Por trás do declínio cognitivo
O que os cientistas descobriram é que a esquizofrenia envolve mais do que uma ativação exagerada dos neurônios dopaminérgicos. Ela também tem a ver com um prejuízo à neuroplasticidade.
Na doença, alguns neurônios fazem apoptose de maneira mais acelerada — uma espécie de suicídio celular — e não são substituídos com a mesma velocidade por células nervosas novinhas em folha. "Por causa disso, notamos uma atrofia em regiões cerebrais, como a frontal e temporal", conta o pesquisador.
Como age a nova molécula
A iclepertina aumenta a presença de glicina no cérebro. E, como nenhuma molécula fez isso antes, ela será considerada a estreia de uma nova classe medicamentosa, se tudo der certo.
Com mais glicina disponível, inicia-se uma bem-vinda reação em cadeia. Entenda: a tal glicina está muito relacionada a um neurotransmissor chamado glutamato, que participa da regulação da neuroplasticidade. Isso porque provoca a síntese de neurotrofinas.
"Costumo brincar que as neurotrofinas são como adubo: onde você as coloca, crescem neurônios e suas conexões. Sem contar que essas substâncias prolongam a vida neuronal", explica o professor Tavares. Com isso tudo, a expectativa é de uma correção nos prejuízos cognitivos, talvez até recuperando parte do volume cerebral perdido.
"Na fase 2 do estudo chamado CONNEX, que envolveu cerca de 500 pacientes, descobrimos qual dosagem da iclepertina seria a mais efetiva", conta o pesquisador. Agora, na fase 3 já em andamento, os cientistas comparam o que acontece com 1.758 pacientes acima de 18 anos em todo o mundo. Uma parte foi sorteada para cair no grupo que está usando o medicamento verdadeiro e outra ficou no grupo do placebo, isto é, de um remédio falso. Ninguém, claro, deixou de tomar a medicação que já usava antes para controlar o seu quadro.
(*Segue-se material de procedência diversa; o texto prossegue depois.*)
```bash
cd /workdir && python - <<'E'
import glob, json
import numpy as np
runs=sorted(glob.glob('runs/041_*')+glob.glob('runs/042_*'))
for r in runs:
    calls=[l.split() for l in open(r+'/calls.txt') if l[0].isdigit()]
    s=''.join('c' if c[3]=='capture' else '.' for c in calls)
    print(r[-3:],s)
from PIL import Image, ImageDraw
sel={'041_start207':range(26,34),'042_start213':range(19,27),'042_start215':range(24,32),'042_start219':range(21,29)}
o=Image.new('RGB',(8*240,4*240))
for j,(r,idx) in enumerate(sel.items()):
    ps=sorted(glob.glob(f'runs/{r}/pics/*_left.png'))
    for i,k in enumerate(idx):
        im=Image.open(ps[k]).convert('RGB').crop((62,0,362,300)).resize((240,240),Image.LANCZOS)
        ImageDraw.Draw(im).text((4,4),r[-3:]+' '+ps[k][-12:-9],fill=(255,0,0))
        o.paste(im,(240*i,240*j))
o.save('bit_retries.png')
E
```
Detalhe: o CONNEX é o que, em ciência, é chamado de estudo duplo-cego. Ou seja, nem sequer os pesquisadores sabem quem está em qual grupo, para não induzir qualquer conclusão.
Como o tratamento é avaliado depois de seis meses de iclepertina e o último paciente será incluído apenas em maio do ano que vem, os dados para submeter o novo medicamento à aprovação, se tudo correr como o esperado, só estarão prontos no início de 2025. E a tendência então, será estudar a droga em pacientes adolescentes no futuro, já que a esquizofrenia costuma aparecer mais cedo. Afinal, ninguém quer que seus danos sigam adiante.